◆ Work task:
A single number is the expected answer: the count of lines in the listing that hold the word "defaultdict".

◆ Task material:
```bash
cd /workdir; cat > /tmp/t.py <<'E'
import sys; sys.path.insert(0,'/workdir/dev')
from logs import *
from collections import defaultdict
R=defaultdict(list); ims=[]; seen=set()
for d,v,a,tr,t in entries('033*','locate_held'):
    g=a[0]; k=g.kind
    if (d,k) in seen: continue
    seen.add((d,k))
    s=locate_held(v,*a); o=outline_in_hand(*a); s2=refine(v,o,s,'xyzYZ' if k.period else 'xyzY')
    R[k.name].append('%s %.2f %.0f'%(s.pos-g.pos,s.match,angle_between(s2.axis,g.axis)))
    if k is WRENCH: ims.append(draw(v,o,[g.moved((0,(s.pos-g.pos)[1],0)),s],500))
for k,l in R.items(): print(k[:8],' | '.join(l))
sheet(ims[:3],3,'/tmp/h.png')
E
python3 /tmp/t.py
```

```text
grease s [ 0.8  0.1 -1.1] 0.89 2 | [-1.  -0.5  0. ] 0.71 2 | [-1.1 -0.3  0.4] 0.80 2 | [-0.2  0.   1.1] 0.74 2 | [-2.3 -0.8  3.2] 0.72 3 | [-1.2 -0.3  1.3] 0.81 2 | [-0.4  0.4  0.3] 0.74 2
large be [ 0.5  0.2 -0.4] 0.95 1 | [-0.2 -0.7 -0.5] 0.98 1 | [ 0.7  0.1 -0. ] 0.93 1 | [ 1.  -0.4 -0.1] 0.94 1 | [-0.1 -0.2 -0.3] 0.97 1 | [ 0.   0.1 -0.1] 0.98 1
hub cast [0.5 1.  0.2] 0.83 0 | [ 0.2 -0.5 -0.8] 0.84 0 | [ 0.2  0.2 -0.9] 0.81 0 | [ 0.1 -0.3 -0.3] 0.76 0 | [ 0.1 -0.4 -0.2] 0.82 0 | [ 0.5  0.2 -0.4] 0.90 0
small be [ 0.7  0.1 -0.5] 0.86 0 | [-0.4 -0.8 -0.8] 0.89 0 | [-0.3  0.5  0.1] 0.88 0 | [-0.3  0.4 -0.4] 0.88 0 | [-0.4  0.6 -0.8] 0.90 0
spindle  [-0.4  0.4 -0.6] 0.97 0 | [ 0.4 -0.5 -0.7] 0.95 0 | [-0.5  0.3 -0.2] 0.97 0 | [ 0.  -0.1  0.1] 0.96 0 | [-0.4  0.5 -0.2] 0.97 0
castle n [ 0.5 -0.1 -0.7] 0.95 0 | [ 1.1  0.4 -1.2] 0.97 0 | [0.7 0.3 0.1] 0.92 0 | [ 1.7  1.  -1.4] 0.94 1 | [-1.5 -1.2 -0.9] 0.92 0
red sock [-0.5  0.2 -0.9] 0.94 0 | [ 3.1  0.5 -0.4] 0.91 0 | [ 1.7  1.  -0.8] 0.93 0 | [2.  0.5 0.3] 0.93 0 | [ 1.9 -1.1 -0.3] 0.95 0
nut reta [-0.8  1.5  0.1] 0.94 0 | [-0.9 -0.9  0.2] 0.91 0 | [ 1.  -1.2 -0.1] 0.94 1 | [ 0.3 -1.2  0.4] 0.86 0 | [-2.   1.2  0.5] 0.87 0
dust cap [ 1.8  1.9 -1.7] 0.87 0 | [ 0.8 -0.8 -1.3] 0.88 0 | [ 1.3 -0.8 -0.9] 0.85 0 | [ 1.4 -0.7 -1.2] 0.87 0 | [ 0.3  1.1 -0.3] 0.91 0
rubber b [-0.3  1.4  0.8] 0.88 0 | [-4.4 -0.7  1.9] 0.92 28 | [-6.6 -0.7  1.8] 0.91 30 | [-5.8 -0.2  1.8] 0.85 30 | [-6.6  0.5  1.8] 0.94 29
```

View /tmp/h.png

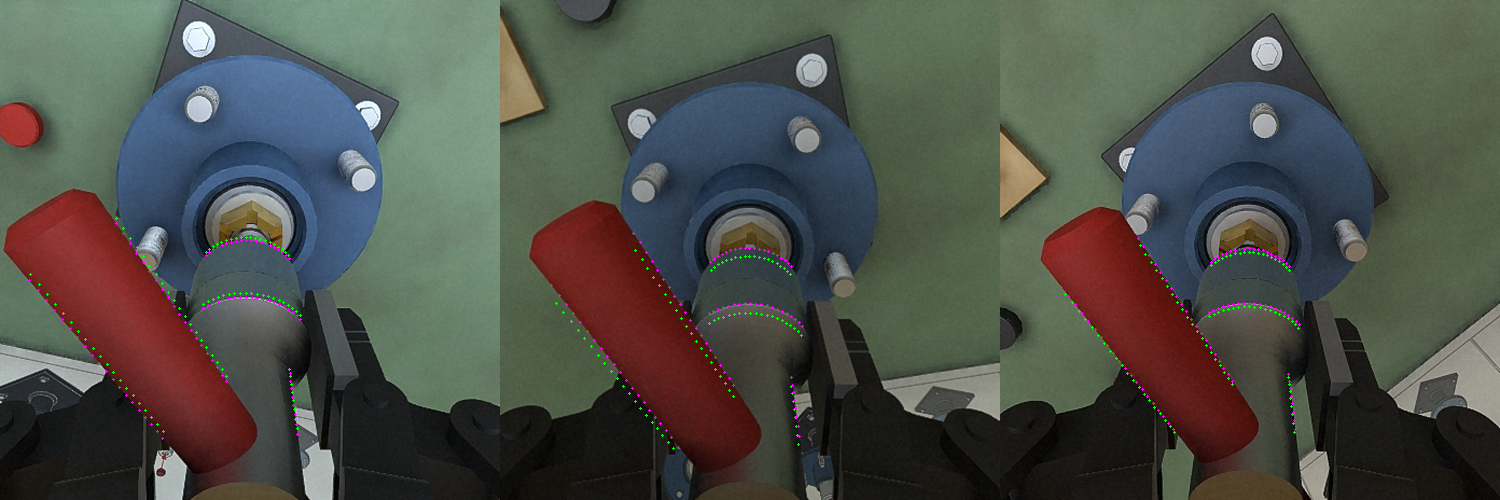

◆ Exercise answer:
2